Пять долгих месяцев держала активную оборону дивизия Киквидзе. Случалось, прогибали ее неимоверными усилиями белые войска, но, сжавшись, словно рессора под тяжестью, она каждый раз отбрасывала противника назад. Начдив нашел свою тактику — внезапными ударами он предвосхищал атаки противника на самых опасных направлениях и быстро отводил свои войска из-под ответного удара. Он понимал, что равномерным распределением сил такого огромного для дивизии рубежа не удержать.
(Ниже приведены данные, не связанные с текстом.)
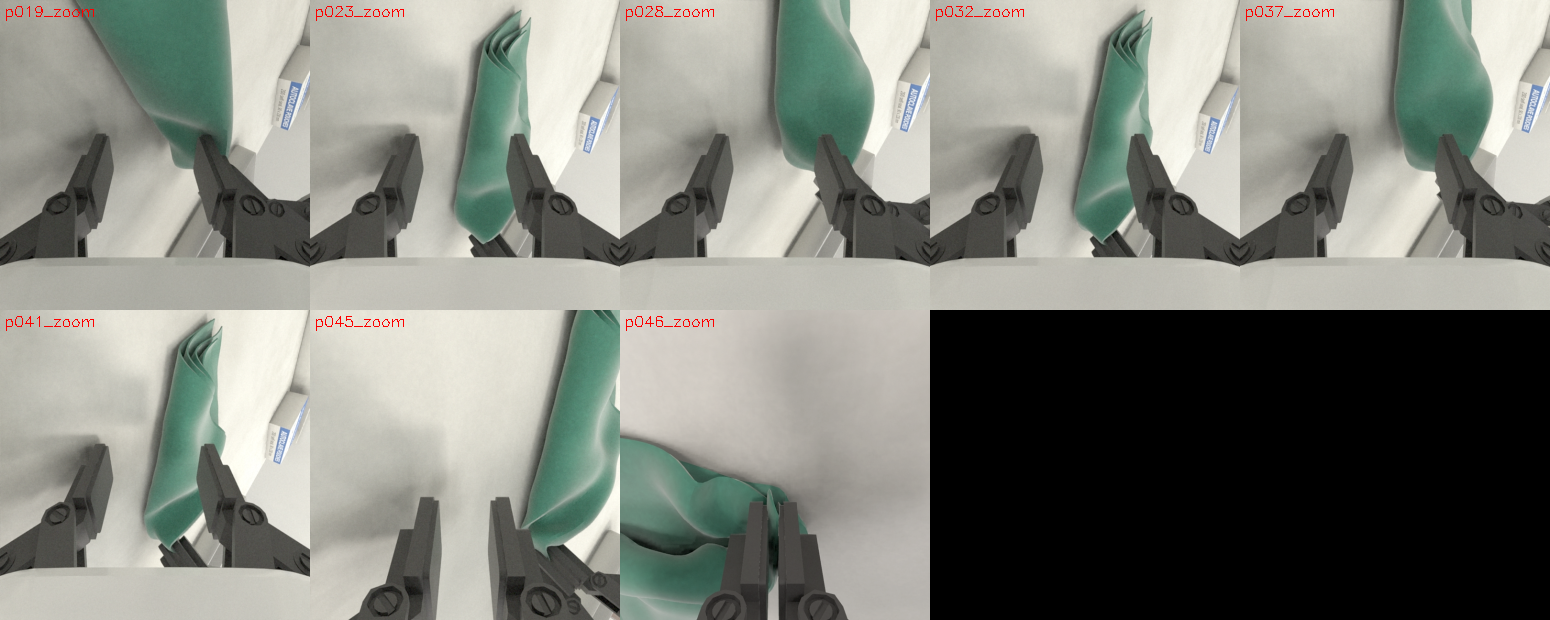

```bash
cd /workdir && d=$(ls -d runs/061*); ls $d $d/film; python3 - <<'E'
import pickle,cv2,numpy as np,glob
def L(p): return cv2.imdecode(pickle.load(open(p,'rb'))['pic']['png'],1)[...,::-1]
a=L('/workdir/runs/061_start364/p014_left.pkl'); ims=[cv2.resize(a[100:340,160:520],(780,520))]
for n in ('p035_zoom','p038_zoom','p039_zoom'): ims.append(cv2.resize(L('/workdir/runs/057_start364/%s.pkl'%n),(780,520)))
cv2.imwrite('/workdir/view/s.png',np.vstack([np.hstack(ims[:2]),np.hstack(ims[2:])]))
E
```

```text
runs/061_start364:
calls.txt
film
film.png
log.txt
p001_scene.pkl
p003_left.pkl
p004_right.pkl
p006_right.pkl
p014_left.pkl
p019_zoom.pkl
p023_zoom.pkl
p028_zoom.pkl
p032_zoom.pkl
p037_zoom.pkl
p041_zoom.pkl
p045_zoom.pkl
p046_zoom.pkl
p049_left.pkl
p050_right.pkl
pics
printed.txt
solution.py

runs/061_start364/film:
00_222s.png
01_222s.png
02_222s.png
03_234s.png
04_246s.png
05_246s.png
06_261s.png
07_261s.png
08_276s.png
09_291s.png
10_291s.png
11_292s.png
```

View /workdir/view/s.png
Поэтому какая-то часть его войск всегда в движении, какие-то полки, батальоны, эскадроны, «Тигр», «Лейтенант Шмидт» и другие броневики непрерывно перебрасываются туда, где Киквидзе или ждет вражеского наступления, или намеревается ударить сам.

Он знает особенности своих частей, индивидуальные черты характера командиров и умело учитывает их в решениях. Скажем, титовцы — среди них мало опытных солдат, но зато они, воюющие в своих родных местах, необычайно яростны в обороне. Бойцы Рабоче-Крестьянского полка — в основном ветераны еще германской войны. Они отлично владеют военным делом, в бою находчивы и сноровисты, их штыковой удар страшен и всесокрушим. Этот полк Киквидзе приберегает для наступательных действий.

…А за железной завесой редких еще советских дивизий, сдерживающих яростный натиск белогвардейских войск и иностранных захватчиков на востоке и западе, юге и севере, титаническими усилиями партии и народа создавалась регулярная Красная Армия. 2 сентября 1918 года были учреждены Революционный военный совет республики как коллективный орган управления Красной Армией и флотом и должность подчиненного РВС главнокомандующего всеми вооруженными силами.

Одна из первых телеграмм нового главкома И. И. Вацетиса — от 13 сентября 1918 года — прямо касалась соединения В. Киквидзе, его заслуг в сражениях за Царицын: «Передайте начальнику дивизии Киквидзе и частям его дивизии. Революционный военсовет Республики от лица всей страны благодарит их за лихие действия и верит, что доблестные войска этой дивизии сокрушат наглого врага и создадут боевую славу своим революционным знаменам».

11 сентября приказом РВС республики был образован Южный фронт, объединивший советские войска на брянском, курском, воронежском, поворинском, балашово-камышинском участках, части Северо-Кавказского военного округа и Астраханской группы. В октябре войска Южного фронта были сведены в пять армий: 8, 9, 10, 11 и 12-ю. Дивизия В. Киквидзе, получившая по новой единой нумерации наименование 16-й стрелковой, вошла в состав 9-й армии, сформированной из частей поворинского и балашовского направлений. Командармом-9 был назначен Александр Егоров — будущий Маршал Советского Союза.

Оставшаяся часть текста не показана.